Заканчивая свои воспоминания о мысе Лазарева, хочу еще раз подтвердить, что здесь находился один из лагерей под номером п/я 241/15, который входил в стройку 500. Стройка была секретная. Управление стройки 500 МВД находилось в городе Софийске. Начальником строительства был подполковник Арайс. Начальником лагеря п/я 241/15 был майор Зарубин, оперуполномоченным — старший лейтенант Надейкин. (Если писать историю Сахалинского туннеля, то мои сведения могут пригодиться.) В лагере были уголовники и политические. Среди политических в этом лагере были мои друзья: Боев Анатолий Яковлевич и Емшанов Анатолий.

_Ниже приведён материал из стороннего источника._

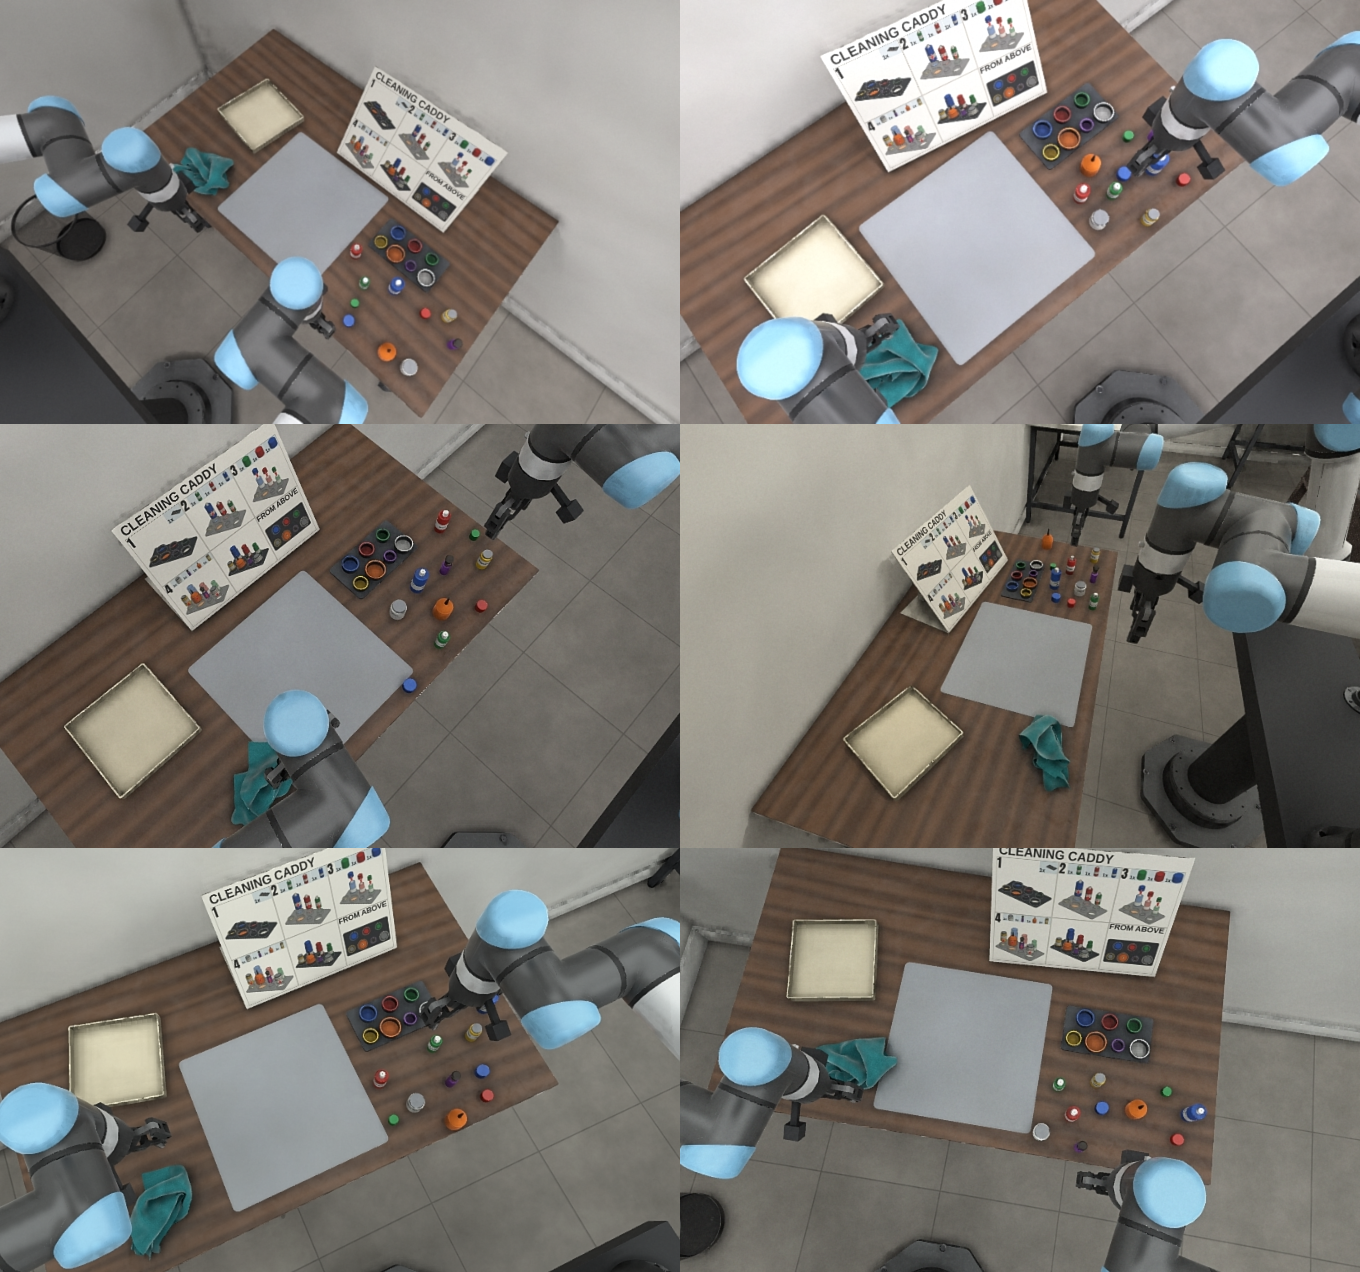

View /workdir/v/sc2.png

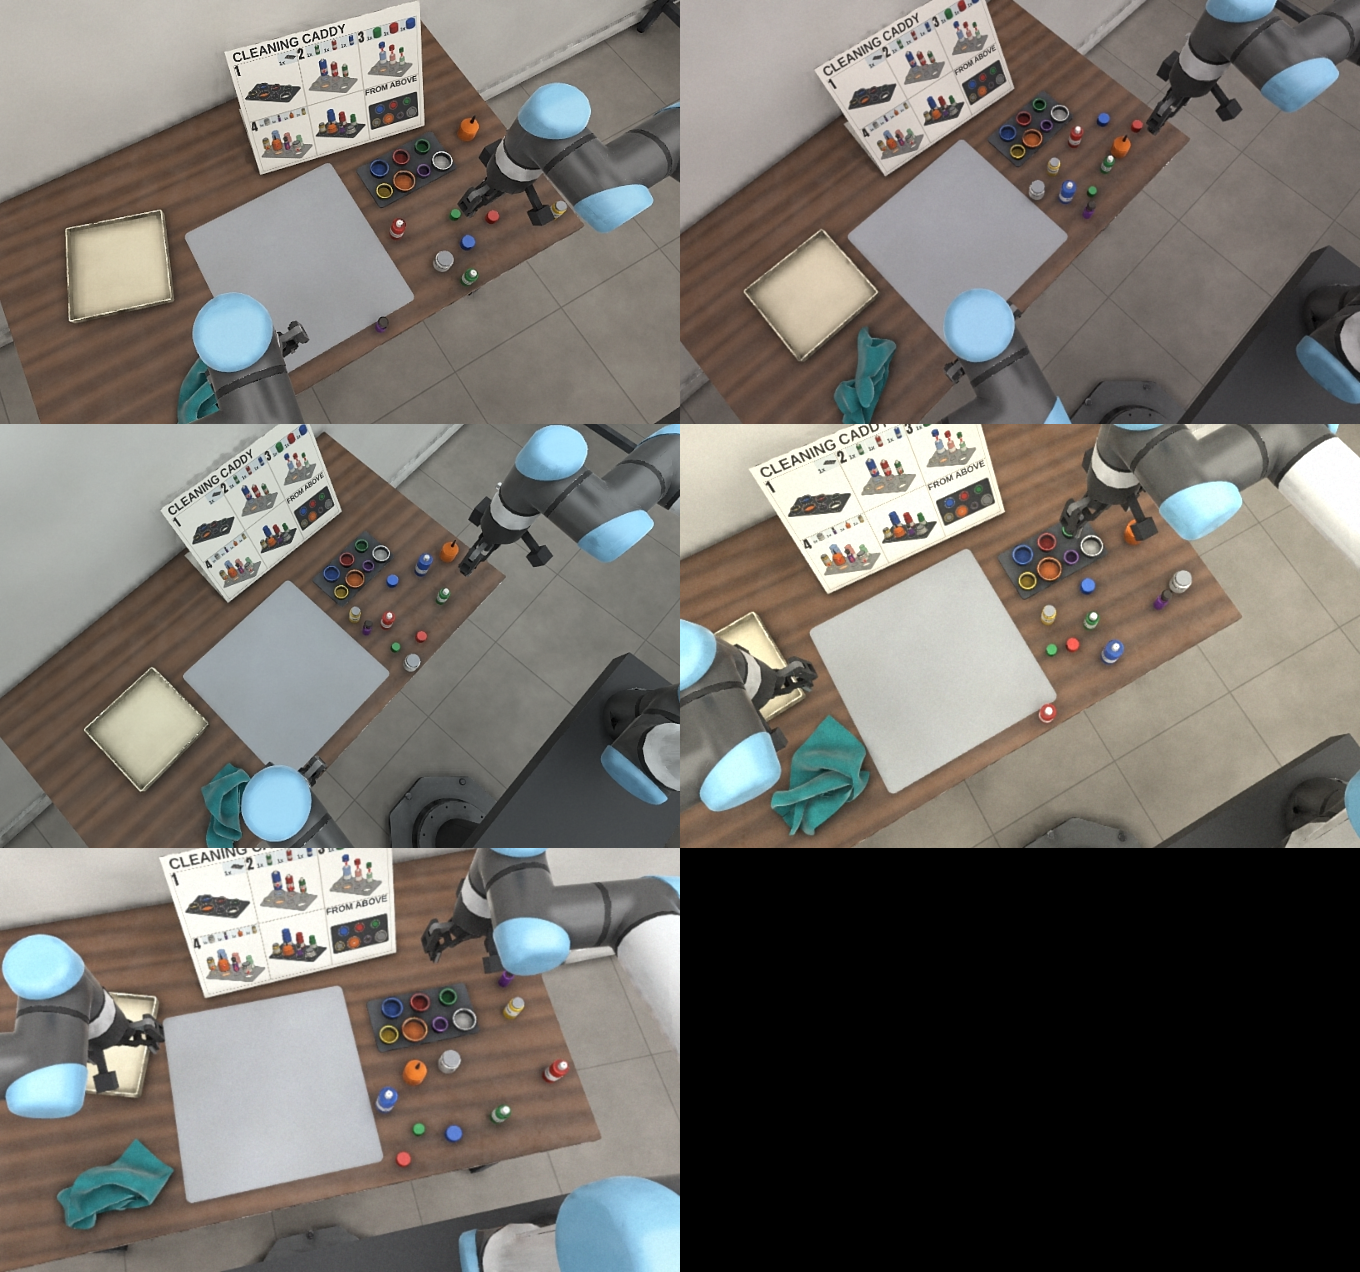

В архивах МВД по стройке 500 есть книги зачетов; эти книги составлялись ежеквартально, по ним можно точно узнать, сколько было политических и сколько уголовников. Для составления книг зачетов привлекали и заключенных, у кого был хороший почерк. Я несколько раз участвовал в составлении этих книг. Что они представляют собой, я помню до сегодняшнего дня. Размером примерно 30 х 40 см, количество листов — примерно около сотни.
Глава 7
Сахалин
Итак, мы на Сахалине, недалеко от поселка Погиби Рыбновского района. Здесь действительно уже были начаты работы по возведению дамбы. Предполагалось соединить дамбой поселок Погиби и мыс Невельского (расстояние около сорока километров), а по суше Погиби соединить железной дорогой с городом Александровском; где-то здесь и должна была пройти железная дорога из туннеля. Зима выдалась суровая, работы велись в две смены, на некоторых участках даже в три.
Новое место, новые заботы, а тут еще я заболел желтухой. Но меня поддерживало морально то, что жена благополучно доехала домой, — я получал регулярно от нее письма. Она поддерживала мое существование и материально. Все это было главным фактором в моей жизни, и я думал о будущем.
Многие из охраны лагеря на мысе Лазарева оказались на Сахалине. В коротких перерывах мы вспоминали прошлую свою жизнь и мечтали о будущем. Воспоминания о прошлом и детстве не скрашивали нашу участь, потому что кошмарные дни пребывания в лагерях заслоняли все хорошее и не давали никакой надежды на будущее.
Об отношении администрации к заключенным можно написать много, и все только плохое, за исключением отдельных случаев.
Администрация боялась заключенных, не только живых — мертвых еще больше. Очередные похороны на Сахалине и заставили меня вспомнить всю процедуру захоронения заключенных.
С похоронами людей мне пришлось иметь дело еще в детстве. Я не хоронил своих родственников, но чужих, совсем незнакомых людей я перехоронил много. Хорошо помню 1938 год. Мне было двенадцать лет, жили мы в поселке. Отец работал в поселковой больнице, ему дали лошадь. Поселок наш был большой, работали две шахты, лесозавод, водолечебница, электростанция и ряд других предприятий. Школ было две. Учился и я, в большой двухэтажной школе. Дисциплина в школе была отличной. Учителей уважали, боялись директора. На всю школу была одна уборщица; все она успевала делать: подавала звонки, мыла полы, дежурила в раздевалке. Зимой я учился. Летом работы дома было много, и ко всему этому отец брал меня с собой на работу, когда ему одному справиться было не под силу. А такая тяжелая работа собиралась, как правило, к выходному дню.
Насколько я помню, в то время почему-то свозили из других мест в нашу больницу людей в тяжелом состоянии, тех, кого избили на допросах в НКВД, и, как правило, такие больные умирали, а родственникам об их смерти не сообщали. Вот этих умерших и приходилось мне с отцом хоронить. Отец с вечера предупреждал меня, чтобы я на следующий день к обеду приходил в больницу, а к этому времени могила, которую он рыл один, была уже готова. Во второй половине дня мы запрягали лошадь, заходили в морг, брали мертвого, кого нужно было хоронить (его помечали белой тряпицей, привязанной к ноге), клали в гроб, забивали крышку, ставили гроб на телегу и везли на кладбище. Там опускали гроб по доскам в могилу и засыпали землей. Ни крестов, ни пометок не ставили, и только бугорок земли напоминал какое-то время, что там есть захоронение.
Таким образом хоронили мы много, в неделю по три-четыре человека, и так все лето. Заставляли хоронить в разных местах кладбища. Затем отец уволился из больницы и перешел работать на электростанцию, а мертвецы еще долго снились мне.
Вспомнил я об этом потому, что те похороны были связаны с репрессиями людей в далекое довоенное время, а теперь, когда сам оказался репрессирован, я узнал, как хоронят в лагерях.